Just to be a pain in the ass - FedEx paid exactly Nothing to appear in Castaway. In fact FedEx initially refused to be in the movie because they didn't want to be associated with a plane crash.

I think appearing in a McMovie such as Garden State is equally as dangerous as a plane crash to Indie credibility. Thankfully the Shins are solid enough it doesn't matter.

-Cap'n Stabbin'

Dylan Gaughan said...

Ah, Cap'n, I can always count on you to be a pain in the ass.

FedEx may not have paid for the placement (for that kind of product placement, I can't even think of a price tag to match), but apparently Fred Smith, owner of the company, makes a cameo... so I'm not sure exactly how far they wanted to stay away from it.

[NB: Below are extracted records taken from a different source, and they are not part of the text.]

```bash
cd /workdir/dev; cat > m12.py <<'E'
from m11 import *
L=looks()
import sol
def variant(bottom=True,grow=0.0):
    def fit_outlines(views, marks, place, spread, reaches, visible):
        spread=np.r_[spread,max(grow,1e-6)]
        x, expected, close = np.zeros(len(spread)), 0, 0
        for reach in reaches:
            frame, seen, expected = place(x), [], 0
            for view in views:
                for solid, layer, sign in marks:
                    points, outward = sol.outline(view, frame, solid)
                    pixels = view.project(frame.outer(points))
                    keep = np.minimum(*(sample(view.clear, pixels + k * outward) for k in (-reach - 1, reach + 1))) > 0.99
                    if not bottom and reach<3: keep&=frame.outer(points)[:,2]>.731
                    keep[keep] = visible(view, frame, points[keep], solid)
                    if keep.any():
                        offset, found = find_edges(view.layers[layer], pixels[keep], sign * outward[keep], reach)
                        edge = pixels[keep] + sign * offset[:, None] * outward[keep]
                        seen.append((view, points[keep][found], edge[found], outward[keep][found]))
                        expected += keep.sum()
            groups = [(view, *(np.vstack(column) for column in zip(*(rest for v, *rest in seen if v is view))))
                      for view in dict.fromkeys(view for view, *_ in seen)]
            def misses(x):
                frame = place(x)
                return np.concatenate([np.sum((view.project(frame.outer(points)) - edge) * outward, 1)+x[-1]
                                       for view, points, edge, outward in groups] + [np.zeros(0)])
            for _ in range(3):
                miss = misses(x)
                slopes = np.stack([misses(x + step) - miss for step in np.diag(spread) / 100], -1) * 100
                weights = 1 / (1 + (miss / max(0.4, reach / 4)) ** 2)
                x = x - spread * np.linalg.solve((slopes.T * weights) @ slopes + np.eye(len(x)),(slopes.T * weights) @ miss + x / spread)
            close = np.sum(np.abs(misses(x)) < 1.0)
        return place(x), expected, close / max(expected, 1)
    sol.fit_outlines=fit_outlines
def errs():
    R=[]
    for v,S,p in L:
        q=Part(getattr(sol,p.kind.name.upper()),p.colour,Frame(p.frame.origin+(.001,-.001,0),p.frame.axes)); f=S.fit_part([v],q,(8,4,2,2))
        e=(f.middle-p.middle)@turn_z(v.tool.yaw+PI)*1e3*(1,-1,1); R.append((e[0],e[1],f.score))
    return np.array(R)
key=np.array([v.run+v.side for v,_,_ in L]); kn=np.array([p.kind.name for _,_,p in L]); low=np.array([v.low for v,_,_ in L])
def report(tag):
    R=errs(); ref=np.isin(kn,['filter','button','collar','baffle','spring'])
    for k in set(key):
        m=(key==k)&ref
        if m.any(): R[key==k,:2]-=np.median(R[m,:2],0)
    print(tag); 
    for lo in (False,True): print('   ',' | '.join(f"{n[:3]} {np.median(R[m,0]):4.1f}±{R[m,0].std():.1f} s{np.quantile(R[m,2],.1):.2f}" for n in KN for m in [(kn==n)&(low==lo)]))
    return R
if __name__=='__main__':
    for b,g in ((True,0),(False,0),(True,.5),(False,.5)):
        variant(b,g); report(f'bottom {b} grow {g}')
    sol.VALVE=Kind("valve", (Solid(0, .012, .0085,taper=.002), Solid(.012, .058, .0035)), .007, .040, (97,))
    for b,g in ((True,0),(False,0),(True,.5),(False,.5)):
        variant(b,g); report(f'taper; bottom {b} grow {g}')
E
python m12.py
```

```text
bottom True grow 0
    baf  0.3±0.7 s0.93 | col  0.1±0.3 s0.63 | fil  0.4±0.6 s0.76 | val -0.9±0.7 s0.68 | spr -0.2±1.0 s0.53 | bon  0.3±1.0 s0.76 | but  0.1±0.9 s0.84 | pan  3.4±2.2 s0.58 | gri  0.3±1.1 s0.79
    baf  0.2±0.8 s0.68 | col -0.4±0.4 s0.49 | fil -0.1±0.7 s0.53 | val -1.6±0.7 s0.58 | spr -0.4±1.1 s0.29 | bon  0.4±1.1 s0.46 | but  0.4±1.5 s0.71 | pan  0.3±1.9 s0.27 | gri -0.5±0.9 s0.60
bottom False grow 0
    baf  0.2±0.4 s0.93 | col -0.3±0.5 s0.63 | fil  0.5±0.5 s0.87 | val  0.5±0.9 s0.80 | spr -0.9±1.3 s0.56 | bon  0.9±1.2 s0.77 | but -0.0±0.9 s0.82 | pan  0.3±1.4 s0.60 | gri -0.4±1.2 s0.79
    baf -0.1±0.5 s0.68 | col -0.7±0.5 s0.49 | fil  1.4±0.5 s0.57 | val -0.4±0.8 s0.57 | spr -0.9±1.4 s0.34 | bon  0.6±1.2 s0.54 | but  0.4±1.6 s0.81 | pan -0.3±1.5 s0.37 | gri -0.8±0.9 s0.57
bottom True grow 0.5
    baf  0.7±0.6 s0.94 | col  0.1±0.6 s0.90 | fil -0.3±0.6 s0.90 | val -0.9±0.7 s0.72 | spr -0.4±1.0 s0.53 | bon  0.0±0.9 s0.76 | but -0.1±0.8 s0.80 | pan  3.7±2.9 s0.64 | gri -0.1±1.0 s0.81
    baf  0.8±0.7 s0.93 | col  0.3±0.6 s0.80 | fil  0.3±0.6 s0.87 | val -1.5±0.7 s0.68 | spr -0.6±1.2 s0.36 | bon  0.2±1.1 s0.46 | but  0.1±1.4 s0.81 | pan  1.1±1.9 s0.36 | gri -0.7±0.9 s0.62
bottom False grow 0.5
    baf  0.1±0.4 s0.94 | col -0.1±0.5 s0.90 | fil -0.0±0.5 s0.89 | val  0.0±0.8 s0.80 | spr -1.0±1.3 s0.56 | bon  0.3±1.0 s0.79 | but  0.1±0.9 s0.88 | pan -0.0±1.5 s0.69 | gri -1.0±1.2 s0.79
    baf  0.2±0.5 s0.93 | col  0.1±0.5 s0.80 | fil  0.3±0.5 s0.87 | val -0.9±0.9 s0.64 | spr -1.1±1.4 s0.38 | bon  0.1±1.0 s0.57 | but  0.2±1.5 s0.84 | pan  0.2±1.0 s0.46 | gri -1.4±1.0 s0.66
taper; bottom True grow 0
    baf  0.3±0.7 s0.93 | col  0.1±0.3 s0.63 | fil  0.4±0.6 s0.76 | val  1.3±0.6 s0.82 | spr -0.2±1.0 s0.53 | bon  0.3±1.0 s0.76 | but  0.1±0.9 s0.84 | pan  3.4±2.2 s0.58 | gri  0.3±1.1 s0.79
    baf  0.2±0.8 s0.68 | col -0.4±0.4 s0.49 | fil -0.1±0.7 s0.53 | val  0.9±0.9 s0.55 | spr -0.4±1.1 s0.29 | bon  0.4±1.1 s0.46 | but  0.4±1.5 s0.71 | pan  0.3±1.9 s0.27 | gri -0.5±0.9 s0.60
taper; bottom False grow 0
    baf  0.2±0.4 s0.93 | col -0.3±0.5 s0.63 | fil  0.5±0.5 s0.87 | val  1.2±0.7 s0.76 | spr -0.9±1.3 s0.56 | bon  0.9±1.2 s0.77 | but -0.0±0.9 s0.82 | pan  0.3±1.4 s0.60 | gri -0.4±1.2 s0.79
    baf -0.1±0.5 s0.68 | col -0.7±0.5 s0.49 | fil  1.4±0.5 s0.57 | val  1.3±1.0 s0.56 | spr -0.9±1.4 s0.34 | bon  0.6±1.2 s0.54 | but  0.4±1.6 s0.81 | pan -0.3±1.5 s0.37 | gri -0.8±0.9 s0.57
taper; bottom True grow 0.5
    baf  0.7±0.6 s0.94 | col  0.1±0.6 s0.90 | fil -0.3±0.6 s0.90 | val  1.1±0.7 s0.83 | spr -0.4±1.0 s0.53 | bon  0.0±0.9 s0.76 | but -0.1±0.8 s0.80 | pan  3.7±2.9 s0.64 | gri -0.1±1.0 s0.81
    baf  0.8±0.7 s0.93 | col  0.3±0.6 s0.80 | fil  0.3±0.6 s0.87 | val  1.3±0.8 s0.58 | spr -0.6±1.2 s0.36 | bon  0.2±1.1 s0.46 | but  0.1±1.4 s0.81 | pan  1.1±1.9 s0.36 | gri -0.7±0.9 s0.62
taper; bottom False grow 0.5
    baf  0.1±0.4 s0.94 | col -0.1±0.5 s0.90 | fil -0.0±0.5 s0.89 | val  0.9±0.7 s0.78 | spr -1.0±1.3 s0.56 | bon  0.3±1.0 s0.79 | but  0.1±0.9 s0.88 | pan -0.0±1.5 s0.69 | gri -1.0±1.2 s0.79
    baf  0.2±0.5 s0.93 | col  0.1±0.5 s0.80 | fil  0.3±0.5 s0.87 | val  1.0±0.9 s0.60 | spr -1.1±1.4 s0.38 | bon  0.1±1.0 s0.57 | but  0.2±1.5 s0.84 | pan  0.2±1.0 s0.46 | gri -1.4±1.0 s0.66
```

They certainly love their role in it. From the "Fun Facts" portion of their customer service site:

"FedEx in the movies

If you think FedEx is only a shipping company, you haven't seen all the Hollywood movies we star in:


FedEx co-stars in the movie "Castaway" with actor Tom Hanks, who won a Golden Globe for his performance.

Hanks plays FedEx Express employee Chuck Noland, the lone survivor when a FedEx plane crashes onto a deserted South Pacific island. Noland is so dedicated to his customers, he can't bear to open the FedEx packages that wash ashore. He manages to take care of one package without opening it for the whole time he's stranded on the island. Unfortunately, he's unable to deliver it on time."

They forgot to add, "And for that, Noland was fuckin' fired. Thank you for using FedEx."

The company would later put out a pretty amusing spoof ad, which you can watch here.